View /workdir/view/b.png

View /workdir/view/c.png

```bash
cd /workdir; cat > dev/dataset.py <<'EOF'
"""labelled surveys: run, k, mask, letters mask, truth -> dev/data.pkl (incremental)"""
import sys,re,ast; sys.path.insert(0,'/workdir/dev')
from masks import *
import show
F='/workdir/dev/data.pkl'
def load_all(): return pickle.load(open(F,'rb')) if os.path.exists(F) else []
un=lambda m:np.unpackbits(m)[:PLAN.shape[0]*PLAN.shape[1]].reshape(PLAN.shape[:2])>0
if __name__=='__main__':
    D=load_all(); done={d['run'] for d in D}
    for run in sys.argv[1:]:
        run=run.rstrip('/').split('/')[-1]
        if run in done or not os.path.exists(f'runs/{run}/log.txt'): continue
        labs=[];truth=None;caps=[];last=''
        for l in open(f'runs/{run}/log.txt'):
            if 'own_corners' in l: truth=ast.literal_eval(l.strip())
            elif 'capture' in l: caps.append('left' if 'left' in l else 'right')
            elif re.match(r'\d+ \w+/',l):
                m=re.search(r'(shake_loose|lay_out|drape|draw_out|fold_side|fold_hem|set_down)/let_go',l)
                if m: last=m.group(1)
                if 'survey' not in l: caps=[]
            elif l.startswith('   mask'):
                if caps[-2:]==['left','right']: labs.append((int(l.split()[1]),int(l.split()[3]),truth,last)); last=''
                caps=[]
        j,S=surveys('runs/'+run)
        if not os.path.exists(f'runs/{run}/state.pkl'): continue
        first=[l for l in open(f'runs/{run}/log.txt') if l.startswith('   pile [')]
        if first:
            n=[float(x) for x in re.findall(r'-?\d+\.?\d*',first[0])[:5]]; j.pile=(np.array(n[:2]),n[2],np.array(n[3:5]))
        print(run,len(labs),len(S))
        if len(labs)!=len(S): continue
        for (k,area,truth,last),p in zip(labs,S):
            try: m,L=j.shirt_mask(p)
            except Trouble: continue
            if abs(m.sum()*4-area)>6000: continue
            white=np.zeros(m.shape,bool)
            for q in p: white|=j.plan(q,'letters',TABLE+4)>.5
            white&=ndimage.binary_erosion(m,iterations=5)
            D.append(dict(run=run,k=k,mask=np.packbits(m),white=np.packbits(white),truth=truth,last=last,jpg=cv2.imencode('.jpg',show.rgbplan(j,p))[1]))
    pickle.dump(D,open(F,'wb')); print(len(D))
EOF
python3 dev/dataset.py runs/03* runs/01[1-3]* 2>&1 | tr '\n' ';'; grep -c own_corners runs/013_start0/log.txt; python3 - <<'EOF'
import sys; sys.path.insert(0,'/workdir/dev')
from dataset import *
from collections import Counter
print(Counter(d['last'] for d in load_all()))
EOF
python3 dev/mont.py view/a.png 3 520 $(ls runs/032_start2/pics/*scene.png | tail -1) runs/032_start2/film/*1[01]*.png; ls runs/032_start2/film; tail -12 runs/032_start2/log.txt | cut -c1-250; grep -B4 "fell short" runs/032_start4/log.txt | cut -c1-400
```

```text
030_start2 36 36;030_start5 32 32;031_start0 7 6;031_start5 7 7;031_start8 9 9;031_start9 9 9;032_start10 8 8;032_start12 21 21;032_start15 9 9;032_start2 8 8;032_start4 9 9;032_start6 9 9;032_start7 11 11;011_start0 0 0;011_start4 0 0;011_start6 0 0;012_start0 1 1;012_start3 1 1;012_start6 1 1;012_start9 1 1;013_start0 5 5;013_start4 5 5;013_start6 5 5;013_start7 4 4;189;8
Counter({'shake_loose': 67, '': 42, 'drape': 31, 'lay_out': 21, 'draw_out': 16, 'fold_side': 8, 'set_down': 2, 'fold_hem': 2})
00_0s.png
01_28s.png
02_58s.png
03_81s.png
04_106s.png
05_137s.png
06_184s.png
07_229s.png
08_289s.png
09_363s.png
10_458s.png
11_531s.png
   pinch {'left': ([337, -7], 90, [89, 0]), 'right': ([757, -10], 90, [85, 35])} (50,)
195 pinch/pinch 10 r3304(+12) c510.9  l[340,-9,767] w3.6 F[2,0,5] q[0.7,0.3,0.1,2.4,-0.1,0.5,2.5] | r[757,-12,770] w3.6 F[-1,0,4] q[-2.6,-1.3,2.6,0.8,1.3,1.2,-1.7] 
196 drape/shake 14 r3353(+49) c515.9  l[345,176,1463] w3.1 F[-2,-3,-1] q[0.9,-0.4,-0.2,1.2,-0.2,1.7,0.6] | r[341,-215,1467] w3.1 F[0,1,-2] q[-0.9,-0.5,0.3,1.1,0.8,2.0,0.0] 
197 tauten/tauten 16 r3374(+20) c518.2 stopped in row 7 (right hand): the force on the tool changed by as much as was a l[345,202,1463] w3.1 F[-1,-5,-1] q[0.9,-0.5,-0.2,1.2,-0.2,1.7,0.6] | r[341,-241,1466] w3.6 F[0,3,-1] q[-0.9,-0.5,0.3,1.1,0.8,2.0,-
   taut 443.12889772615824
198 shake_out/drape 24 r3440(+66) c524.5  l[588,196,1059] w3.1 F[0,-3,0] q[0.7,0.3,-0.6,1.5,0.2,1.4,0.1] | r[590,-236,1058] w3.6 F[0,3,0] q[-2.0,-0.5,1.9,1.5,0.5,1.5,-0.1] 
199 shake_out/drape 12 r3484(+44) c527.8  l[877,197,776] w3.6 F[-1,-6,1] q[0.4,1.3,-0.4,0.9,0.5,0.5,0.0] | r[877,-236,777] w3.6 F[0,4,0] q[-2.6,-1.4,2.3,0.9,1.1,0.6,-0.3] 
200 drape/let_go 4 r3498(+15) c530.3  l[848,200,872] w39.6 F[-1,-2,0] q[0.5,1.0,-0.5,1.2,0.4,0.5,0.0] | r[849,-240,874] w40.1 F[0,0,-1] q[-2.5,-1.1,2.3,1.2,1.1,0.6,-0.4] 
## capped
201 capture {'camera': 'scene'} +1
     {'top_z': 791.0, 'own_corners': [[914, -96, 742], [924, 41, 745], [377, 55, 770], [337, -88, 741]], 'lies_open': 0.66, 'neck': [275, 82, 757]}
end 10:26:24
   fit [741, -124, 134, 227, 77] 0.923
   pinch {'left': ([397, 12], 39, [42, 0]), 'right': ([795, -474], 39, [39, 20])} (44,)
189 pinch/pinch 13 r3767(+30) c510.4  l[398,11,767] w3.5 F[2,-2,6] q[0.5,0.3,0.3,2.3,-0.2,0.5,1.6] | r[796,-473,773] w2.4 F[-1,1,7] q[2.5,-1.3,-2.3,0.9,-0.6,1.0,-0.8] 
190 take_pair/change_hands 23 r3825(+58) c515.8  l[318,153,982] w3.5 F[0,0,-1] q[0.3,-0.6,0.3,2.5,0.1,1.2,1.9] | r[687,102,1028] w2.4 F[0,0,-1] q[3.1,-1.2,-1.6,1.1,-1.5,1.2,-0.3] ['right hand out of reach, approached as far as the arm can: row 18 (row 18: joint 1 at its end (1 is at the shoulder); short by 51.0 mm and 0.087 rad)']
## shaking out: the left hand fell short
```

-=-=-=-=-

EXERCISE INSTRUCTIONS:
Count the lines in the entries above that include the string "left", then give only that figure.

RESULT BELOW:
5